Janácek’s Second Quartet is subtitled ‘Intimate Letters’. This very quartet in this very hall impressed Sarah Dunlop on this site in 2002, and their belief in Janácek’s often disturbing utterances shone through every note. The very opening was fascinating, presenting a mix of late-Beethoven angst (complete with trills which buzzed with an inner vibrancy all of their own) and a dramatic side that was immediately redolent of Janácek opera. The Skampa Quartet understood this is music of unashamed juxtaposition, more often than not the music of a disturbed mind (indeed, the subtitle derives from the composer’s famous love letters to a girl much younger than himself, Kamila Stosslová). The dense, angst-ridden textures of the Adagio second movement and the ghostly, sighing gestures of the third attested viscerally to Janácek’s torment.

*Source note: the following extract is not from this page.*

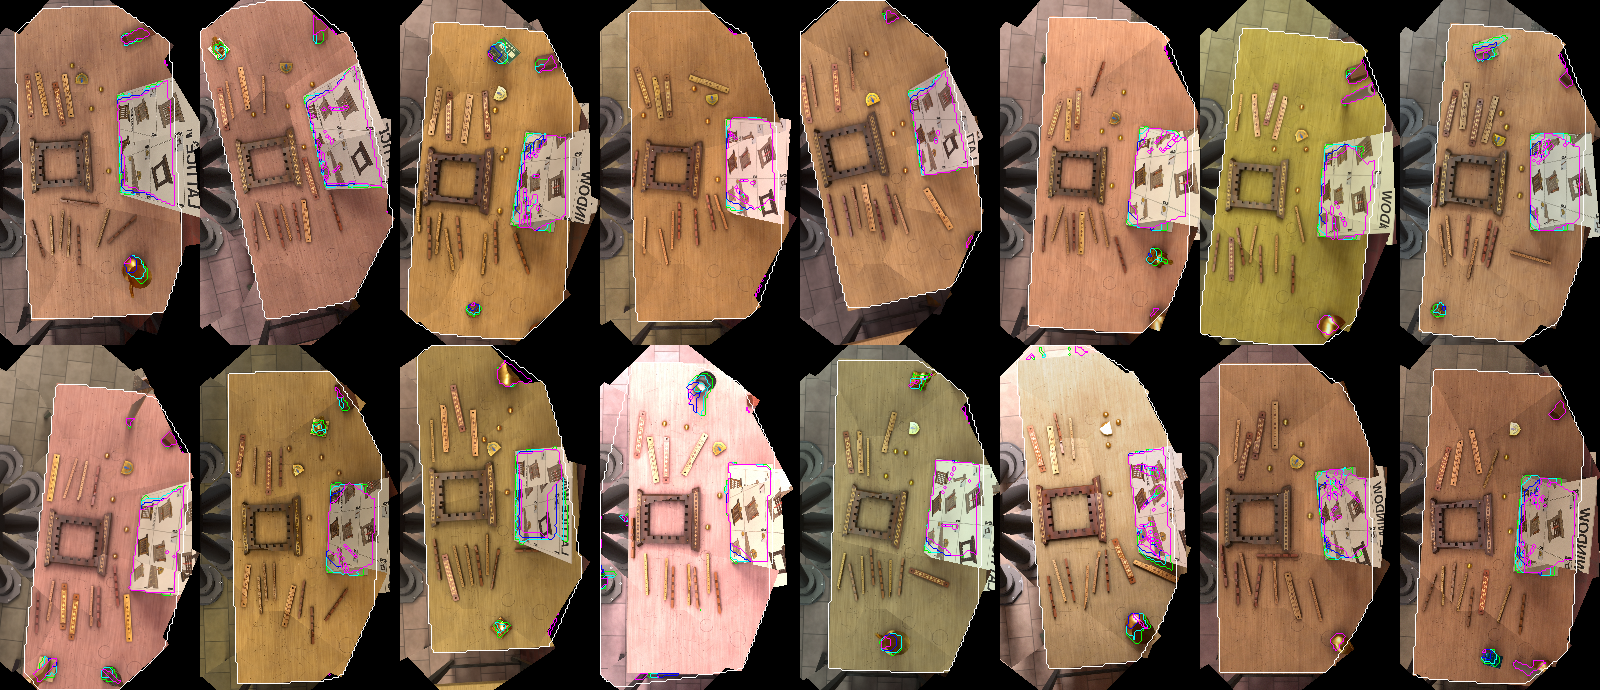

Thus it seemed inevitable that the dance-like intentions of the finale were to be scuppered by disjunct lines of thought and relentless repetitions of small musical fragments. It would be wrong to say that one ‘enjoyed’ this performance (unless there’s an element of masochism there). The music is disturbing, and the Skampa Quartet was in no mood to blunt its message.

 

A superb concert.

 

Colin Clarke

 

The Skampa Quartet has recorded the Janacek Quartets (short measure as there is no coupling) on Supraphon SU3486-2.